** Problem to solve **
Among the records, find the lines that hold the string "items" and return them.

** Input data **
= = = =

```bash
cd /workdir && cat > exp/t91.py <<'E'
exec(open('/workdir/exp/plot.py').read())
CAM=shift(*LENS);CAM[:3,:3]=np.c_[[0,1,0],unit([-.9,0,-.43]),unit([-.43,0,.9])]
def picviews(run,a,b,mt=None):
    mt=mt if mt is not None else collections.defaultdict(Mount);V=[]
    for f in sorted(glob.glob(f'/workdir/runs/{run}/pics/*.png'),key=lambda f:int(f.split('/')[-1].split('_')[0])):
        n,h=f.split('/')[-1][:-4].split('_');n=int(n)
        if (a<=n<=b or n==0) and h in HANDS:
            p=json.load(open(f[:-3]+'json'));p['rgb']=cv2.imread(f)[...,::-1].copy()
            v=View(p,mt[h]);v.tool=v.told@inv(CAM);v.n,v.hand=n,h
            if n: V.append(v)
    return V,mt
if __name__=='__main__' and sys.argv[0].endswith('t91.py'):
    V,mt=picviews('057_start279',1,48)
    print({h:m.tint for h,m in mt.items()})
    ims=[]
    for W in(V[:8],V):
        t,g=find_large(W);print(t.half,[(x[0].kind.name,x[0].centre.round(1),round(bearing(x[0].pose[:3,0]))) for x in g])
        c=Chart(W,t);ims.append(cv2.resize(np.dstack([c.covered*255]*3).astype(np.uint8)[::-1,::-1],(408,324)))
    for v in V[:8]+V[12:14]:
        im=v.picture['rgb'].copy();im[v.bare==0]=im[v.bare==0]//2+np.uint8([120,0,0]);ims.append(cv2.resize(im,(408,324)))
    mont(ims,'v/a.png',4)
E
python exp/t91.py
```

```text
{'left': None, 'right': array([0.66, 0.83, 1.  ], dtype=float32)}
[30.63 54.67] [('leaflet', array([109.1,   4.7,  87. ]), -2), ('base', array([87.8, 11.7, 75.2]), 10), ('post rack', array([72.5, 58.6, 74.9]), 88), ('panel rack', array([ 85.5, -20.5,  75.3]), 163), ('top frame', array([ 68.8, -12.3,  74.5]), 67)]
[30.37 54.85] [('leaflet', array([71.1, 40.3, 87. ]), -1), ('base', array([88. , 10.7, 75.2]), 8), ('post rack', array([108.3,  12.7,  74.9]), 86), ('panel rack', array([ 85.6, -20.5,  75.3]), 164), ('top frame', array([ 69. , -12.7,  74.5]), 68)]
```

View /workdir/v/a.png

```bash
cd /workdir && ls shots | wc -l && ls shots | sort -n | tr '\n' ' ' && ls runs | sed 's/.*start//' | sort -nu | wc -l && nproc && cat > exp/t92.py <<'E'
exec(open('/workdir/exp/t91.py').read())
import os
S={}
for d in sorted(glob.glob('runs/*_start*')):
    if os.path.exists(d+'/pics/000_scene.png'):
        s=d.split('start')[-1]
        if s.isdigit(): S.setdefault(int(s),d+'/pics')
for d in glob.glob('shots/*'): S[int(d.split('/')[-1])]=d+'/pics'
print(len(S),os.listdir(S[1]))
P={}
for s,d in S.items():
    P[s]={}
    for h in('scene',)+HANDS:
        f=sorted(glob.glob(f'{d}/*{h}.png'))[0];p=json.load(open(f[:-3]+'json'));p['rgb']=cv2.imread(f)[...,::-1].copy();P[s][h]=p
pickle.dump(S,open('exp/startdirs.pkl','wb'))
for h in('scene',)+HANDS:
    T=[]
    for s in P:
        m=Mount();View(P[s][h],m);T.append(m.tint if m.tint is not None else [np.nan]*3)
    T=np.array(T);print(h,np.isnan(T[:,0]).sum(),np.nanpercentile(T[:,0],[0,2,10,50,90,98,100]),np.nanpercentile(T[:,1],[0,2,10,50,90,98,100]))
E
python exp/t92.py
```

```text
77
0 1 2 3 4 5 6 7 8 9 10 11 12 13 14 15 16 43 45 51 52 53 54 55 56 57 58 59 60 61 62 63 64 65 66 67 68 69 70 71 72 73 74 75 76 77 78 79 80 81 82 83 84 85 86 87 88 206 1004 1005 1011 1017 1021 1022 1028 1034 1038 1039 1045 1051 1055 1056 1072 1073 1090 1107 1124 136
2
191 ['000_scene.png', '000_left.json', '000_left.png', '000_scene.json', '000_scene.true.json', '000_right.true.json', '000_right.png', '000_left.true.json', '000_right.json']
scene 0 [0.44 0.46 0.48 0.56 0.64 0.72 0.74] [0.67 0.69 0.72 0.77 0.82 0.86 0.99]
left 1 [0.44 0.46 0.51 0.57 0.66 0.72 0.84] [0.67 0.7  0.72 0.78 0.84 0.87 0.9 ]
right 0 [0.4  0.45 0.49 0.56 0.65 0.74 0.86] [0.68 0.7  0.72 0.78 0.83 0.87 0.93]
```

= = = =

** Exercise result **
    print({h:m.tint for h,m in mt.items()})
for s,d in S.items():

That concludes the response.